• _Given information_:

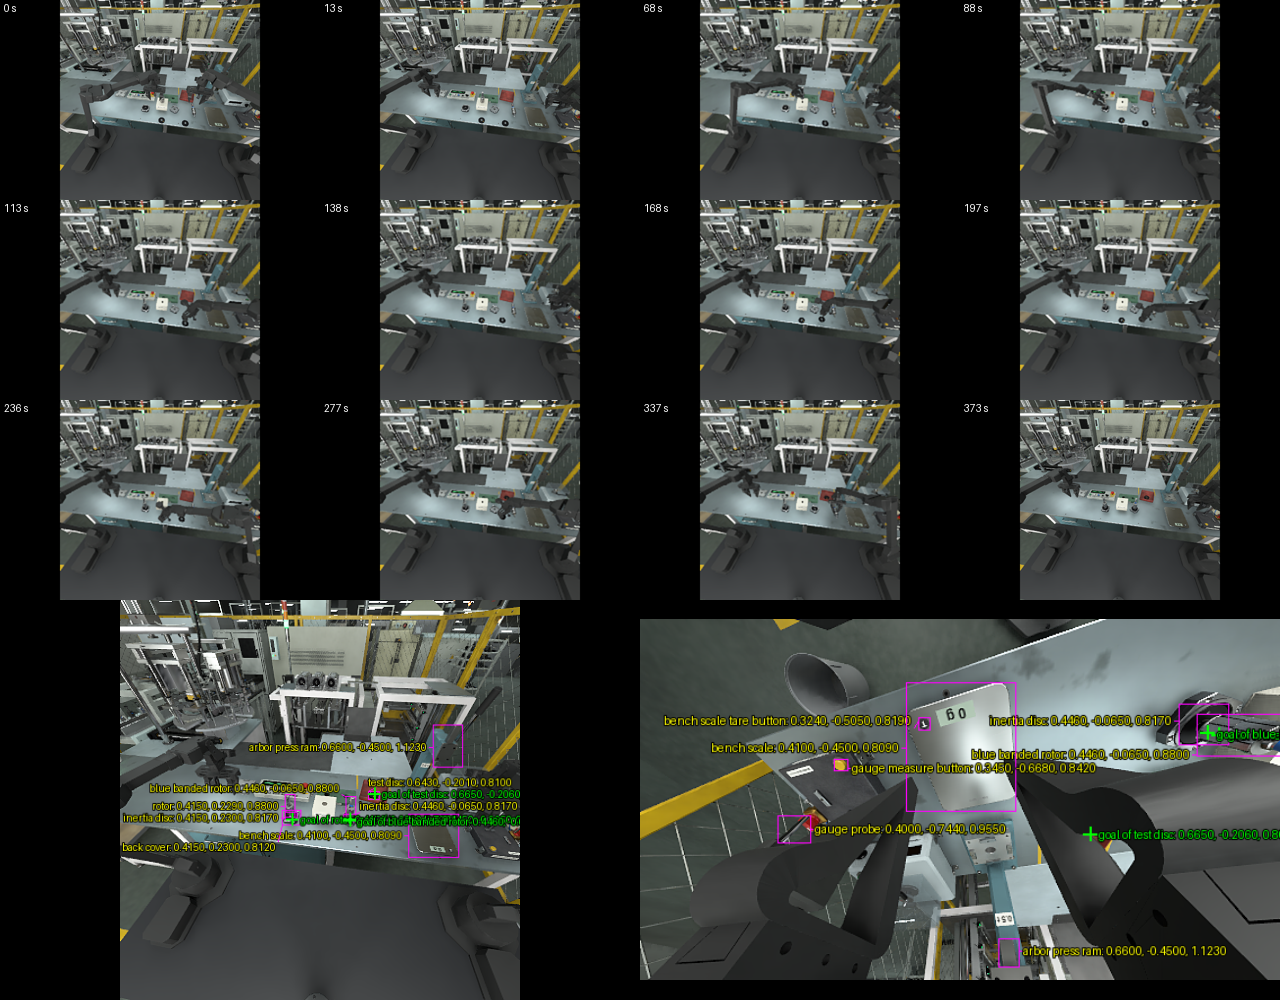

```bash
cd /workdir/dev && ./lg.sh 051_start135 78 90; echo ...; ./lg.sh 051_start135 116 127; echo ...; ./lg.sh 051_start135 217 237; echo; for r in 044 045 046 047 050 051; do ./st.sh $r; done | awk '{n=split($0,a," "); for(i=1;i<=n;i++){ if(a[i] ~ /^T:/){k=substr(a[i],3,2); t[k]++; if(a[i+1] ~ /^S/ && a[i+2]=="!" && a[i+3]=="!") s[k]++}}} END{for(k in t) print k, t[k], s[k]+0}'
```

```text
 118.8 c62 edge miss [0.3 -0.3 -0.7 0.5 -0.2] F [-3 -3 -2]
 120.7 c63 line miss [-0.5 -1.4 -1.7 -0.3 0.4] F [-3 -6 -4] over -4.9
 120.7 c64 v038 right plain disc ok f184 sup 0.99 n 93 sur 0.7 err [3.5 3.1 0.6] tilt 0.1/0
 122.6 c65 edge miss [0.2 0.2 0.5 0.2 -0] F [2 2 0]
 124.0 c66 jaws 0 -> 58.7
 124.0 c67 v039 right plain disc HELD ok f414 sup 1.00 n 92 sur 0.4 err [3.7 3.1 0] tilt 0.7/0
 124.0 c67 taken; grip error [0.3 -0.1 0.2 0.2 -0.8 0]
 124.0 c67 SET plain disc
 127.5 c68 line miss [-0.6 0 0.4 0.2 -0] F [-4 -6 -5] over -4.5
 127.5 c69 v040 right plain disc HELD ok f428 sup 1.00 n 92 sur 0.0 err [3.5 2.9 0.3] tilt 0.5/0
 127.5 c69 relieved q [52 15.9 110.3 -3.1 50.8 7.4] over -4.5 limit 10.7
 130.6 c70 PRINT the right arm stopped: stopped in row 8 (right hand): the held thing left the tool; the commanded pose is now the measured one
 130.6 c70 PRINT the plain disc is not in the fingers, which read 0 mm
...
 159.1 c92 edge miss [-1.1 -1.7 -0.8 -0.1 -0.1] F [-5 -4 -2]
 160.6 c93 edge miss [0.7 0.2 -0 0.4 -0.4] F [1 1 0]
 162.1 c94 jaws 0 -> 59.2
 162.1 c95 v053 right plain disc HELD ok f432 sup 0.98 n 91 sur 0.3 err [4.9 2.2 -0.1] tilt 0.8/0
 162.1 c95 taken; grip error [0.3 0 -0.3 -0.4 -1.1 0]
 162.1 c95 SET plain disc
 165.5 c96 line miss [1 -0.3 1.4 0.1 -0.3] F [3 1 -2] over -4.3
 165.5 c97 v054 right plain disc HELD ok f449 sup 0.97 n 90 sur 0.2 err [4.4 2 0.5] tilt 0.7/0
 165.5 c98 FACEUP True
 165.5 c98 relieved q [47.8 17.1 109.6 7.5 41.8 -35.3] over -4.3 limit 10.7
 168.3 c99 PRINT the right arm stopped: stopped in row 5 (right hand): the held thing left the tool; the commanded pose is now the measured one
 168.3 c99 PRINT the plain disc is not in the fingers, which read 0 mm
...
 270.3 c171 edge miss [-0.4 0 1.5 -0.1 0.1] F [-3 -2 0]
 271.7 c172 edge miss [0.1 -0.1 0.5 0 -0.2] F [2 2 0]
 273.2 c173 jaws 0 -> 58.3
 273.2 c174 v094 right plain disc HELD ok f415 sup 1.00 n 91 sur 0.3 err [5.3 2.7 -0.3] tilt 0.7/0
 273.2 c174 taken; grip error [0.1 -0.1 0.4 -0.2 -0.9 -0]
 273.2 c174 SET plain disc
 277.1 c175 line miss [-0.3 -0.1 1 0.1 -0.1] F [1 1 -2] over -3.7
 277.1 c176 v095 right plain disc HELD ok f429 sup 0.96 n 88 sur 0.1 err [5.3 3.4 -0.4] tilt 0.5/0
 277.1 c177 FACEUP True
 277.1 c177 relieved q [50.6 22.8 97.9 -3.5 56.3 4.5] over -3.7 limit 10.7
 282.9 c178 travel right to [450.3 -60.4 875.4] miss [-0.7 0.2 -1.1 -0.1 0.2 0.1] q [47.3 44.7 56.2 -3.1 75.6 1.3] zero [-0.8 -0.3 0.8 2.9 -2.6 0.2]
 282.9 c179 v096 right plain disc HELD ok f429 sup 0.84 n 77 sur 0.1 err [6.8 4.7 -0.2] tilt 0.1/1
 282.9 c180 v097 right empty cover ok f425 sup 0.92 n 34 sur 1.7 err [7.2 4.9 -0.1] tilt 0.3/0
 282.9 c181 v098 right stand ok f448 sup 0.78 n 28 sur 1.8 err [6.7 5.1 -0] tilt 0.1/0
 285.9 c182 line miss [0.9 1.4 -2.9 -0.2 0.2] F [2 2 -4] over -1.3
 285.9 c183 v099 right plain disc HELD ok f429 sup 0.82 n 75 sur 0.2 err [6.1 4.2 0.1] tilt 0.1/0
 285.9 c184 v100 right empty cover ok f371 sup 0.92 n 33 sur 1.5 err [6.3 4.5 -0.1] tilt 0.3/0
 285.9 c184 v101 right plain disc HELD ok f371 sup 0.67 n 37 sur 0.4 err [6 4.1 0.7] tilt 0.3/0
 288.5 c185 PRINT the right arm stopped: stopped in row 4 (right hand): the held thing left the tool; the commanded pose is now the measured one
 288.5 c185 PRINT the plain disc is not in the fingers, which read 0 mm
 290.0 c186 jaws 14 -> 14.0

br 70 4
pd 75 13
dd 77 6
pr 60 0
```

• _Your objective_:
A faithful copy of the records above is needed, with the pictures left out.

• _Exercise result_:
```bash
cd /workdir/dev && ./lg.sh 051_start135 78 90; echo ...; ./lg.sh 051_start135 116 127; echo ...; ./lg.sh 051_start135 217 237; echo; for r in 044 045 046 047 050 051; do ./st.sh $r; done | awk '{n=split($0,a," "); for(i=1;i<=n;i++){ if(a[i] ~ /^T:/){k=substr(a[i],3,2); t[k]++; if(a[i+1] ~ /^S/ && a[i+2]=="!" && a[i+3]=="!") s[k]++}}} END{for(k in t) print k, t[k], s[k]+0}'
```

```text
 118.8 c62 edge miss [0.3 -0.3 -0.7 0.5 -0.2] F [-3 -3 -2]
 120.7 c63 line miss [-0.5 -1.4 -1.7 -0.3 0.4] F [-3 -6 -4] over -4.9
 120.7 c64 v038 right plain disc ok f184 sup 0.99 n 93 sur 0.7 err [3.5 3.1 0.6] tilt 0.1/0
 122.6 c65 edge miss [0.2 0.2 0.5 0.2 -0] F [2 2 0]
 124.0 c66 jaws 0 -> 58.7
 124.0 c67 v039 right plain disc HELD ok f414 sup 1.00 n 92 sur 0.4 err [3.7 3.1 0] tilt 0.7/0
 124.0 c67 taken; grip error [0.3 -0.1 0.2 0.2 -0.8 0]
 124.0 c67 SET plain disc
 127.5 c68 line miss [-0.6 0 0.4 0.2 -0] F [-4 -6 -5] over -4.5
 127.5 c69 v040 right plain disc HELD ok f428 sup 1.00 n 92 sur 0.0 err [3.5 2.9 0.3] tilt 0.5/0
 127.5 c69 relieved q [52 15.9 110.3 -3.1 50.8 7.4] over -4.5 limit 10.7
 130.6 c70 PRINT the right arm stopped: stopped in row 8 (right hand): the held thing left the tool; the commanded pose is now the measured one
 130.6 c70 PRINT the plain disc is not in the fingers, which read 0 mm
...
 159.1 c92 edge miss [-1.1 -1.7 -0.8 -0.1 -0.1] F [-5 -4 -2]
 160.6 c93 edge miss [0.7 0.2 -0 0.4 -0.4] F [1 1 0]
 162.1 c94 jaws 0 -> 59.2
 162.1 c95 v053 right plain disc HELD ok f432 sup 0.98 n 91 sur 0.3 err [4.9 2.2 -0.1] tilt 0.8/0
 162.1 c95 taken; grip error [0.3 0 -0.3 -0.4 -1.1 0]
 162.1 c95 SET plain disc
 165.5 c96 line miss [1 -0.3 1.4 0.1 -0.3] F [3 1 -2] over -4.3
 165.5 c97 v054 right plain disc HELD ok f449 sup 0.97 n 90 sur 0.2 err [4.4 2 0.5] tilt 0.7/0
 165.5 c98 FACEUP True
 165.5 c98 relieved q [47.8 17.1 109.6 7.5 41.8 -35.3] over -4.3 limit 10.7
 168.3 c99 PRINT the right arm stopped: stopped in row 5 (right hand): the held thing left the tool; the commanded pose is now the measured one
 168.3 c99 PRINT the plain disc is not in the fingers, which read 0 mm
...
 270.3 c171 edge miss [-0.4 0 1.5 -0.1 0.1] F [-3 -2 0]
 271.7 c172 edge miss [0.1 -0.1 0.5 0 -0.2] F [2 2 0]
 273.2 c173 jaws 0 -> 58.3
 273.2 c174 v094 right plain disc HELD ok f415 sup 1.00 n 91 sur 0.3 err [5.3 2.7 -0.3] tilt 0.7/0
 273.2 c174 taken; grip error [0.1 -0.1 0.4 -0.2 -0.9 -0]
 273.2 c174 SET plain disc
 277.1 c175 line miss [-0.3 -0.1 1 0.1 -0.1] F [1 1 -2] over -3.7
 277.1 c176 v095 right plain disc HELD ok f429 sup 0.96 n 88 sur 0.1 err [5.3 3.4 -0.4] tilt 0.5/0
 277.1 c177 FACEUP True
 277.1 c177 relieved q [50.6 22.8 97.9 -3.5 56.3 4.5] over -3.7 limit 10.7
 282.9 c178 travel right to [450.3 -60.4 875.4] miss [-0.7 0.2 -1.1 -0.1 0.2 0.1] q [47.3 44.7 56.2 -3.1 75.6 1.3] zero [-0.8 -0.3 0.8 2.9 -2.6 0.2]
 282.9 c179 v096 right plain disc HELD ok f429 sup 0.84 n 77 sur 0.1 err [6.8 4.7 -0.2] tilt 0.1/1
 282.9 c180 v097 right empty cover ok f425 sup 0.92 n 34 sur 1.7 err [7.2 4.9 -0.1] tilt 0.3/0
 282.9 c181 v098 right stand ok f448 sup 0.78 n 28 sur 1.8 err [6.7 5.1 -0] tilt 0.1/0
 285.9 c182 line miss [0.9 1.4 -2.9 -0.2 0.2] F [2 2 -4] over -1.3
 285.9 c183 v099 right plain disc HELD ok f429 sup 0.82 n 75 sur 0.2 err [6.1 4.2 0.1] tilt 0.1/0
 285.9 c184 v100 right empty cover ok f371 sup 0.92 n 33 sur 1.5 err [6.3 4.5 -0.1] tilt 0.3/0
 285.9 c184 v101 right plain disc HELD ok f371 sup 0.67 n 37 sur 0.4 err [6 4.1 0.7] tilt 0.3/0
 288.5 c185 PRINT the right arm stopped: stopped in row 4 (right hand): the held thing left the tool; the commanded pose is now the measured one
 288.5 c185 PRINT the plain disc is not in the fingers, which read 0 mm
 290.0 c186 jaws 14 -> 14.0

br 70 4
pd 75 13
dd 77 6
pr 60 0
```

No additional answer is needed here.